Маримба! - Терентьева Наталия. Страница 27

Кто бы решил по-другому?

Теперь на своей собственной даче мне все хотелось делать капитально. Я стала подряжать Санька то на одну работу, то на другую. Он пытался все делать, как раньше, – криво и быстро. Но я стала платить больше и просить: делай все нормально, как для себя. Санек кивал и вроде старался. По дружбе ведь… С женой его я уже пару лет как подружилась.

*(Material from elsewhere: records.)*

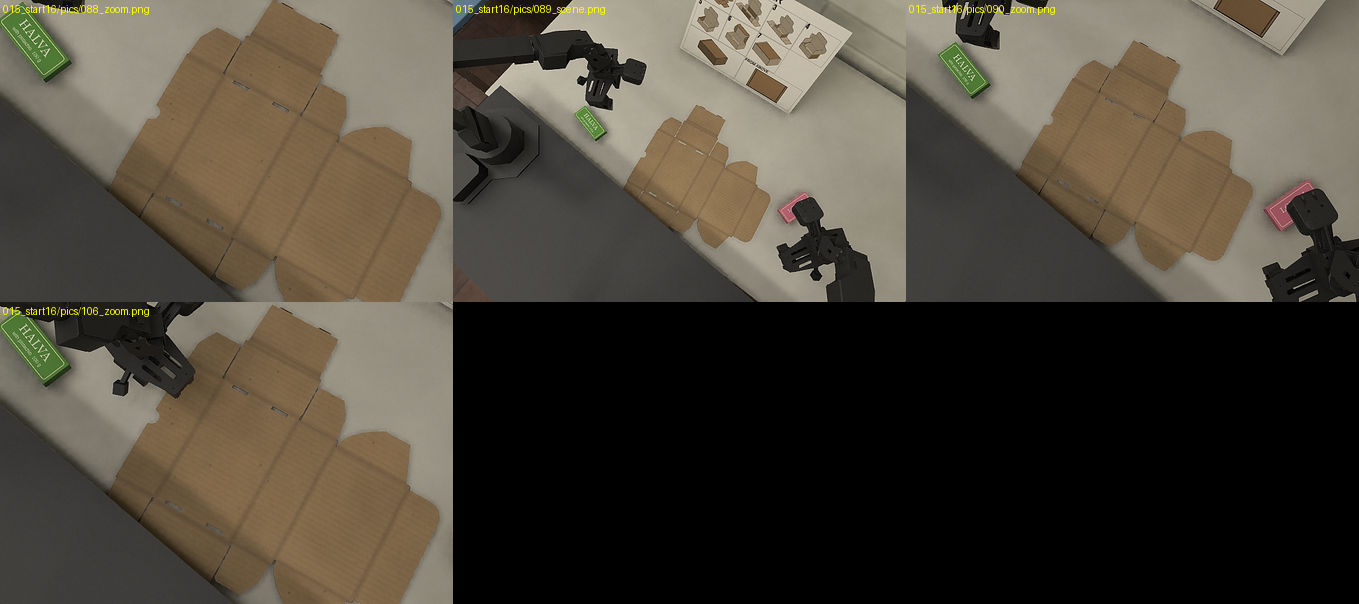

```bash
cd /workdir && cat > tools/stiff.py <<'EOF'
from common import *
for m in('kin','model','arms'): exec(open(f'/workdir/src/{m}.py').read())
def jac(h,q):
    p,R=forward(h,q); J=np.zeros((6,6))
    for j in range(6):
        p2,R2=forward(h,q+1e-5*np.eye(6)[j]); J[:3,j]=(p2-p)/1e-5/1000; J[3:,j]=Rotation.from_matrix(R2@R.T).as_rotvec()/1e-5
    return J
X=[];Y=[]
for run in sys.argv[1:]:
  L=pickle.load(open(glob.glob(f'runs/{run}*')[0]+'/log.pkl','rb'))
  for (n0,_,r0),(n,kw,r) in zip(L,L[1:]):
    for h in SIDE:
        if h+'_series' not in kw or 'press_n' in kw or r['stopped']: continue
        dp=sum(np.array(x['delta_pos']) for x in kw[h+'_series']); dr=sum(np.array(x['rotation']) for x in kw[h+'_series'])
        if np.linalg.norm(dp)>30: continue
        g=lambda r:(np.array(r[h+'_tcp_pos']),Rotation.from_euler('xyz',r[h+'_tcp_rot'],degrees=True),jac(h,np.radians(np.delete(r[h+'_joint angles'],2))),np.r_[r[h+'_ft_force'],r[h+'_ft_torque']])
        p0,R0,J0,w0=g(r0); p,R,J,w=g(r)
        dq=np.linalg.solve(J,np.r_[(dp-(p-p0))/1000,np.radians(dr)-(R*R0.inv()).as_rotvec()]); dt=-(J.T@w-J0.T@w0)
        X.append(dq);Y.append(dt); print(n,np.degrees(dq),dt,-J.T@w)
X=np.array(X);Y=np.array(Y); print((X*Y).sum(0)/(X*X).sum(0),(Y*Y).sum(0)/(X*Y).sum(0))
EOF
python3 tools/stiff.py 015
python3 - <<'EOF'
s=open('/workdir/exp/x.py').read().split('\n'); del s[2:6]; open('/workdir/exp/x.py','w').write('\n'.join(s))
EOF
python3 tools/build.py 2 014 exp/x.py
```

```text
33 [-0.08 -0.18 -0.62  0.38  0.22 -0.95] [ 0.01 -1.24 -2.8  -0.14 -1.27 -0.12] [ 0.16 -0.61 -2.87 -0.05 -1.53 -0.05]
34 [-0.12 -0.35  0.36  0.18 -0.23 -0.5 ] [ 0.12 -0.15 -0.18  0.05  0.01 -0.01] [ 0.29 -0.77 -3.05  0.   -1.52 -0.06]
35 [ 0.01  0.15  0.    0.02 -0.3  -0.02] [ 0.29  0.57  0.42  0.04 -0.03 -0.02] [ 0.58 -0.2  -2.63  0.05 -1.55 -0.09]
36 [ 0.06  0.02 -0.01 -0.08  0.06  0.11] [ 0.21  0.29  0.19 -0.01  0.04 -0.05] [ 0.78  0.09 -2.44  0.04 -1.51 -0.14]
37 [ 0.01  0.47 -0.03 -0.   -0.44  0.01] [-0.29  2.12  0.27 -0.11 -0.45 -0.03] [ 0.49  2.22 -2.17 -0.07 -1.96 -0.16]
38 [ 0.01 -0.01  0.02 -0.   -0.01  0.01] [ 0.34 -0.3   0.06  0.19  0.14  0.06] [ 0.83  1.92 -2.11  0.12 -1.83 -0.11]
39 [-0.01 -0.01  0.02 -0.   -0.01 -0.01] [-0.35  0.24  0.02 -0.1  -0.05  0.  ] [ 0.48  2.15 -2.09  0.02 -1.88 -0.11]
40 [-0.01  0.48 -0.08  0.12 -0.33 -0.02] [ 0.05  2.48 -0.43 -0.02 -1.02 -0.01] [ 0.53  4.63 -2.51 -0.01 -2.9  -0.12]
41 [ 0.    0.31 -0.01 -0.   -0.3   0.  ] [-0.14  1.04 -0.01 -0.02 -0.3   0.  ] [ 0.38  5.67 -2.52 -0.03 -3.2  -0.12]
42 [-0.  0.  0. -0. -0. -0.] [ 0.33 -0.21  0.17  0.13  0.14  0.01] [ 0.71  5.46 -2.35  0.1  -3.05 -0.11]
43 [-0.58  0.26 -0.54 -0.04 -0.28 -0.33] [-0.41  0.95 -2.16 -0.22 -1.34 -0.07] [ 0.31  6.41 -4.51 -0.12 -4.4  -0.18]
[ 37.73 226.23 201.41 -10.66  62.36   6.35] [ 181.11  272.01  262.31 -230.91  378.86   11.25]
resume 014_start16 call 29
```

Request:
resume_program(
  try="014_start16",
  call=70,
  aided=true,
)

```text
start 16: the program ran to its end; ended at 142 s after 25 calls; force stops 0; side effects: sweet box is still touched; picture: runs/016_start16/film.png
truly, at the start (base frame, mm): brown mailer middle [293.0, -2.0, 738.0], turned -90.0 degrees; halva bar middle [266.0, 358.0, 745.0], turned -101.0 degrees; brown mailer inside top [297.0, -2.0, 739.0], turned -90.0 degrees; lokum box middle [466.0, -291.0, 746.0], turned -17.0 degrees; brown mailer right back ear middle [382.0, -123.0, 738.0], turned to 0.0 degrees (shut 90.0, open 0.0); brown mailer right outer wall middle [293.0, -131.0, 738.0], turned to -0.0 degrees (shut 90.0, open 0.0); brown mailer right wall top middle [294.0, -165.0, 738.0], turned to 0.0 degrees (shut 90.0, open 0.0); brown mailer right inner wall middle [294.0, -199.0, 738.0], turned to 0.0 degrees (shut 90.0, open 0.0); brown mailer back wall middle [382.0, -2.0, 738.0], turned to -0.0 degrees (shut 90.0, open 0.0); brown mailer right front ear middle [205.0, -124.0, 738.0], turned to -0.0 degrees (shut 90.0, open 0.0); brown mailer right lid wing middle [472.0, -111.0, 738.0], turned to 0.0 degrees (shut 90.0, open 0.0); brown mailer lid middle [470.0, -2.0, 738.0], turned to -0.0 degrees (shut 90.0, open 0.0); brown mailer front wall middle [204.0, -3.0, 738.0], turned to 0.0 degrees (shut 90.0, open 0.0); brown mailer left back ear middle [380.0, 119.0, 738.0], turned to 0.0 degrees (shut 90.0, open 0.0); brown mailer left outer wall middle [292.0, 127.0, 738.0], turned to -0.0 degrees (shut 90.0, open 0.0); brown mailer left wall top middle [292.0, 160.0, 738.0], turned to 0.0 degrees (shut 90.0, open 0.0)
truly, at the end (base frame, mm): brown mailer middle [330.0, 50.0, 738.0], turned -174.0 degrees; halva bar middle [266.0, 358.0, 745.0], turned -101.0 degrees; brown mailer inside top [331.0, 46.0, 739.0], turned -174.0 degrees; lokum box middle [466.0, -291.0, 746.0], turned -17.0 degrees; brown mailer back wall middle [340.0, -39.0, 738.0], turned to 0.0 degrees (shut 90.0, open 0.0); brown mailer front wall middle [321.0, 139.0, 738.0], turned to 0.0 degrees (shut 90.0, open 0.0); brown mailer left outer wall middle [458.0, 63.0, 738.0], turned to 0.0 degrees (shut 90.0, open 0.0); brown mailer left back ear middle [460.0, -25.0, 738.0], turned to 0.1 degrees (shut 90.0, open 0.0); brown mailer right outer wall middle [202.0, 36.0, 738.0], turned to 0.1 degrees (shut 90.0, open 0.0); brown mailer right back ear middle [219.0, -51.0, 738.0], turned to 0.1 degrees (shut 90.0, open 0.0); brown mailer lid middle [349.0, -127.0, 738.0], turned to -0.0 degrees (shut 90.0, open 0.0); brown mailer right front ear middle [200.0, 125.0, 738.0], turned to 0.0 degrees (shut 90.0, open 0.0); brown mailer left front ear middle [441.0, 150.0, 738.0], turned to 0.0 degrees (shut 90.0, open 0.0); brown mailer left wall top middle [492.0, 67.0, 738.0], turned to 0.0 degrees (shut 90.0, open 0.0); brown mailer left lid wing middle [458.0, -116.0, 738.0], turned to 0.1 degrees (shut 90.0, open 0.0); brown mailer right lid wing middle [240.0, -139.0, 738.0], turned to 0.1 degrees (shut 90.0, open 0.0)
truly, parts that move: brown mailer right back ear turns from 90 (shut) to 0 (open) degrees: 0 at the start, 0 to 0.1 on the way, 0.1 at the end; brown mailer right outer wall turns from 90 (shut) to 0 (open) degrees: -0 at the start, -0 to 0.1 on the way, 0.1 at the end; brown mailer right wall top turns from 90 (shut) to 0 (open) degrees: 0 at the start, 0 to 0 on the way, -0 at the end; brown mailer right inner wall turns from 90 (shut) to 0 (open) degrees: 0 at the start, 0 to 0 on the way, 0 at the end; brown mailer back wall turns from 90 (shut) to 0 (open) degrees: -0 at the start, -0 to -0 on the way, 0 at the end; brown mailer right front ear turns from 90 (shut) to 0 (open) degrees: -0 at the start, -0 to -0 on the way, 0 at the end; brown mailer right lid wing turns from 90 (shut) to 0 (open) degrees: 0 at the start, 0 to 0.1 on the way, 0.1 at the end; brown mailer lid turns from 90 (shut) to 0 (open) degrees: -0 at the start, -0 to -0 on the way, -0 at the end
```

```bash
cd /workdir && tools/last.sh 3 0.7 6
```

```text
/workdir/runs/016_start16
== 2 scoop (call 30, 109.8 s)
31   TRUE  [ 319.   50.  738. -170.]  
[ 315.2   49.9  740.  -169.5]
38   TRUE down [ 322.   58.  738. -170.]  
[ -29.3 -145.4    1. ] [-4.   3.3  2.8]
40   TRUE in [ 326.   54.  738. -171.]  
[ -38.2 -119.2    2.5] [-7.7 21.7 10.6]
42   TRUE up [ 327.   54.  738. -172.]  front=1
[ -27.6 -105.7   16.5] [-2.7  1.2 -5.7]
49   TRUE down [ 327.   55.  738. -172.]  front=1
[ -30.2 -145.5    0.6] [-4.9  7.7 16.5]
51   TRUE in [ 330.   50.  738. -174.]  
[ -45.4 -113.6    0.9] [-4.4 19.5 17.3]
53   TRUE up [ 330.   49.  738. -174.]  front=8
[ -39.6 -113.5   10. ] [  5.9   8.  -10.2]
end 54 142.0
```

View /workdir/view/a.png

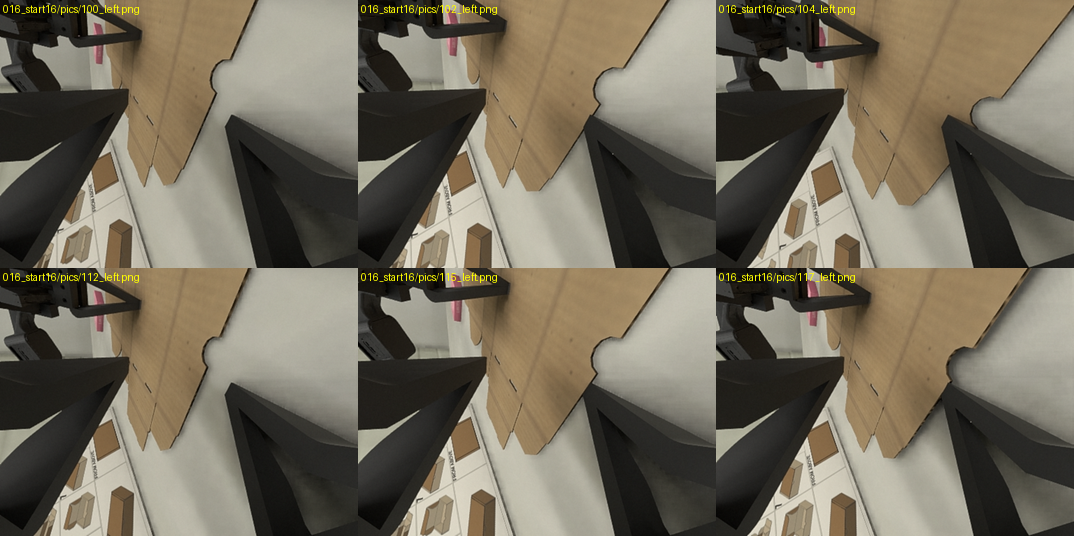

Вышло это так. В июле мы собирались ехать на море. Я привезла из Москвы тридцать горшков цветов. Пять самых нежных и капризных отвезла маме, а остальные – на дачу. Маме было бы трудно поливать столько цветов, она уже плохо ходила. А цветам на даче – отлично. Они там здоровеют за лето, зеленеют зеленые, краснеют пестролистные, цветущие цветут, и все активно растут. Кого-то надо было попросить поливать цветы, пока нас не будет. Я присмотрела соседку за забором. Интеллигентная, милая, моего возраста. За день до отъезда подошла к ней, когда она что-то делала в саду.

– Вы не смогли бы поливать цветы – раза два в неделю, пока нас не будет?

– Нет, – ответила соседка сразу и категорически. – Ключи от дома брать не буду. Мало ли что.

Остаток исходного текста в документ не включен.